Texas Co-Tenancy Legal Issues

Texas has its share of co-tenancy cases. The case of Devon Energy Production Co.  v. Apache Corporation from the Eleventh Court of Appeals took on an issue similar to that in Earp v. Mid-Continent Petroleum. https://www.oilandgaslawyerblog.com/royalty-owners-and-cotenancy-devon-energy-production-co-v-apache-corporation/


  • Norma Jean Hester leased her one-third mineral interest to Apache Corporation and reserved a one-fourth royalty.
  • The other mineral owners leased their rights to Devon Energy Production Co., reserving a one-fourth royalty.
  • Apache and Devon could not agree on joint development activities on the property, yet Apache drilled without Devon’s participation.
  • Texas law stated Apache and Devon were co-tenants, and Apache was obligated to account to Devon for two-thirds of the net profits from the wells.
  • Apache did account for the net profits but refused to pay Devon's royalty owners.

In the case, Apache stated it had no obligation to pay the royalties because it did not lease minerals from those other owners. It only leased mineral rights from Norma Jean Hester; therefore, hers were the only royalties they were obligated to pay.  

As stated before, Texas very much favors exploitation of natural resources, preferably before your neighbor does it. Read here for the rationale https://www.oilandgaslawyerblog.com/royalty-owners-and-cotenancy-devon-energy-production-co-v-apache-corporation/.  Sometimes, that means an oil company may be drilling on a piece of land where an owner didn't sign an oil and gas lease.

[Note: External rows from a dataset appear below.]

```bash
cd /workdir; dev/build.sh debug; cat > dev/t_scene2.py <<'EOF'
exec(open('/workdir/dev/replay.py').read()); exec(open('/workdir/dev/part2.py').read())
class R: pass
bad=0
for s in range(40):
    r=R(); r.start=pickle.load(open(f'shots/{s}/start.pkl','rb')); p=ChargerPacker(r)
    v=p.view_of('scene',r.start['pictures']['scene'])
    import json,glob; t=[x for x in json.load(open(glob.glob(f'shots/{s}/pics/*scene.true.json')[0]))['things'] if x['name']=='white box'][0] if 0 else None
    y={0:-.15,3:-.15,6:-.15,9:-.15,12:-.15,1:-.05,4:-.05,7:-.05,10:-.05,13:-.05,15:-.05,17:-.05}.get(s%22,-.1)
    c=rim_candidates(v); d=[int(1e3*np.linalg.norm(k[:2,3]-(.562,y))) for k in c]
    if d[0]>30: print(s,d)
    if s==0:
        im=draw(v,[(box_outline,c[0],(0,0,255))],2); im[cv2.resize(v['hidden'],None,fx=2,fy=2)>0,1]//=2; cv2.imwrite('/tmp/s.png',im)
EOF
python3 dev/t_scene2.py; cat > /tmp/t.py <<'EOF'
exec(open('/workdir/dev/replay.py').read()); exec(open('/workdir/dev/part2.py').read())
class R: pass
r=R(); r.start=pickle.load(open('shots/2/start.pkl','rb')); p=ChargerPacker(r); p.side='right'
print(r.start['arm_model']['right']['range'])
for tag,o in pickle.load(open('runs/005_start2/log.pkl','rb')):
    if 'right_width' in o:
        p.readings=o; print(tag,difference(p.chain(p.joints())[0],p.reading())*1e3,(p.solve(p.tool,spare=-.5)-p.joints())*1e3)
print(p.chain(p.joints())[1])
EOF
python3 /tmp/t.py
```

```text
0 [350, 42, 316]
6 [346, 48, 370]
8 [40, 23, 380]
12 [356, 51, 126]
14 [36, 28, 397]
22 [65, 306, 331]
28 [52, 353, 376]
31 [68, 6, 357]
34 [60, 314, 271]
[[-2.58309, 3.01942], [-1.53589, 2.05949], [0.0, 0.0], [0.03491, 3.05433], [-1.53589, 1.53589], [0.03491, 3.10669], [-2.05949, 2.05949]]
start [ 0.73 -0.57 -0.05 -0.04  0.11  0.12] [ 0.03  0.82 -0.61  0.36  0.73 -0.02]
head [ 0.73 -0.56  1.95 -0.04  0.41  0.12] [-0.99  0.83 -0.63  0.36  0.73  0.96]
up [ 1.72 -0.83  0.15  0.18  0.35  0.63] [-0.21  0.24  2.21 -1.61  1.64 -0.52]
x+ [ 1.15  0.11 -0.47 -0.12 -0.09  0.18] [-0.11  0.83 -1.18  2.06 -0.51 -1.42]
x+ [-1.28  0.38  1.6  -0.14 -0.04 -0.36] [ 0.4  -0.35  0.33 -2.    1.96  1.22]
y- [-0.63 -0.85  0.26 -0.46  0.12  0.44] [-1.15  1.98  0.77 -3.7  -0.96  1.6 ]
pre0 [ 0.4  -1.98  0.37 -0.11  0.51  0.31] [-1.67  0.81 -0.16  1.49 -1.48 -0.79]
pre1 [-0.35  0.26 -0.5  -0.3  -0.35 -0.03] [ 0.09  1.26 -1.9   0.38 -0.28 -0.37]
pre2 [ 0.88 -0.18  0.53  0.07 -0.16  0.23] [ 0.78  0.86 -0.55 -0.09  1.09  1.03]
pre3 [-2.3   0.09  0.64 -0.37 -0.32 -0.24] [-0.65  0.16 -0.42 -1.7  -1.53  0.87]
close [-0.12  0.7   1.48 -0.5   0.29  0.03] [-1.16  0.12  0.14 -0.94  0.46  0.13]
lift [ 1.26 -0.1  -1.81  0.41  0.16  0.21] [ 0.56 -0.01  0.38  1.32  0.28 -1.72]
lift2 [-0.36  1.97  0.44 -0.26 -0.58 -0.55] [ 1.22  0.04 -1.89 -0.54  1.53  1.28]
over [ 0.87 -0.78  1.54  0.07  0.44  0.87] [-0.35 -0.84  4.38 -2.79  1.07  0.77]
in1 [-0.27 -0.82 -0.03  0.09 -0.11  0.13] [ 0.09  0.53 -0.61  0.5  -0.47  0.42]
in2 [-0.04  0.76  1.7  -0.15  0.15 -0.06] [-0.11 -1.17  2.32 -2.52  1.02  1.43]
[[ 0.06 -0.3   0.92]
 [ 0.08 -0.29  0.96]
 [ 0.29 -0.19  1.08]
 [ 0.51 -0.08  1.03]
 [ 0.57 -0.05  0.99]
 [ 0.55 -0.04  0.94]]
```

Does this open the doors for an ownership claim or trespassing case?

Not according to the outcome of Radcliffe v. Tidal Petroleum, Inc., which looked into claims of partial ownership and non-possessory royalty rights stemming from the estate of Emma Radcliffe. In 1945, Radcliffe conveyed the entire surface estate and at least 50% of the mineral estate to certain individuals. By 2010, ownership of the surface and half the mineral rights came to the Basham family who leased the lands to Tidal Petroleum.

Tidal developed productive, paying wells.  In 2011, Emma Radcliffe’s heirs descended upon Tidal claiming to be holders of the 50% reserved interest and Tidal was drilling without their permission. The court ruled in Tidal’s favor when the company asserted both co-tenancy and a gap in the chain of title.

See how bewildering it can become? In the last case, a thorough title search turned up a gap that saved a company’s bacon, but that was in Texas. In another state, the case could have gone another way. When entering into co-tenancy and dealing with various royalty interests and owners, it pays to be careful and thorough.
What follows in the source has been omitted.